Hi J,

Its great to hear from you, i hope you had a good weekend. Yes, it was a calm weekend, I went out with some friends on Saturday night - we used to be six (3 husbands and 3 wives) now we are 5, which seemed strange as it was the first time we have all got together since the bomb. When I told my wife we were getting together again because one of the couples are moving to San Diego she seemed slightly taken aback. If I was reading the signals correctly I think she might have felt she was being left out, but maybe that was wishful thinking on my part and did not mean anything.

My job finishes this Friday and I am focusing on trying to find another contract. I need to remain strong and calm because in the past I would start to get very stressful and moody in front of my wife. I do not want her to see me like this as it promotes a weakness, I want to show a "its fine, it will be ok" though inside I will be fretting like anything. I feel that I have grown since the bomb as I think I now know how to deal with situations on the outside without promoting my true inner feelings. The only time I backslide is when I am drawn into an argument and I sort of revert to the old me. This is something I will continue to work on as I feel in control when I implement the changes I am trying to achieve. This is also good for my early steps into a PMA which is something I have never really had.

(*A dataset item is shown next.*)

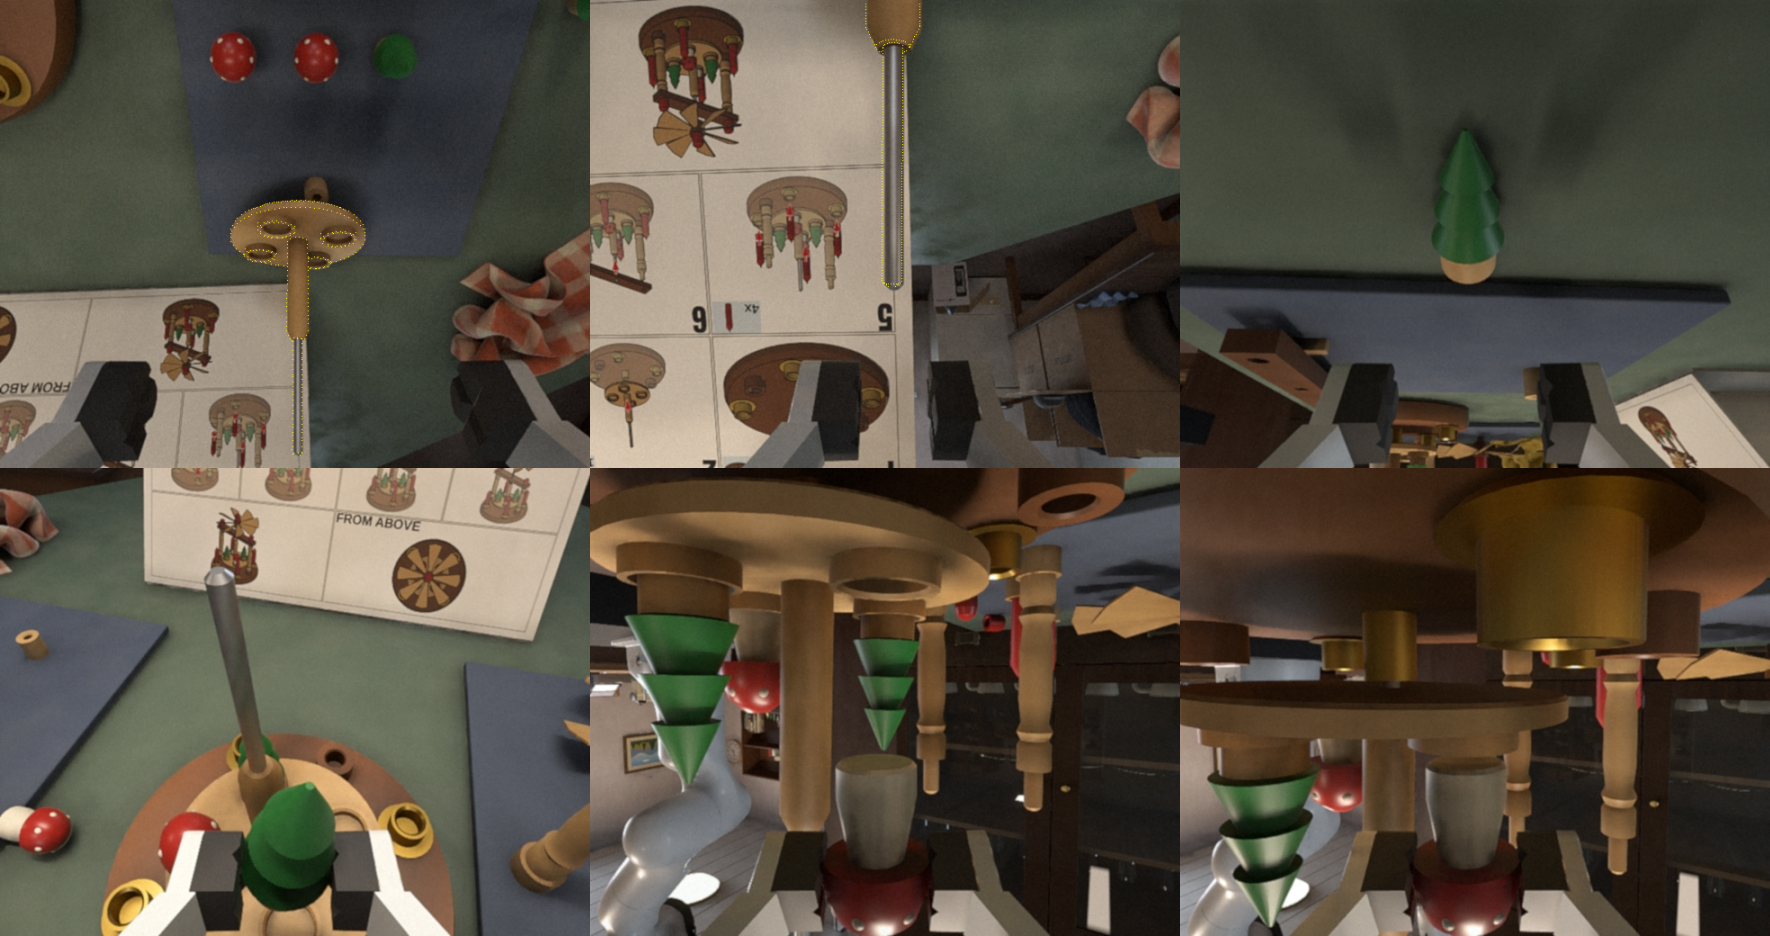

My wife rang me this morning as she stayed with her parents last night to complain that the worktops were not cleaned properly after I had prepared dinner for myself. She never complimented me on the sanding down of the wall or window sill she had asked me to do before she left yesterday. I merely validated her observation of the worktop and apologised. This immediately diffused a situation where I think she would have tried to draw me into a fight - reducing negativity (step 1 in reconciling). This clearly took the wind from her sails as she did not have a response (a jui-jitsui technique I believe).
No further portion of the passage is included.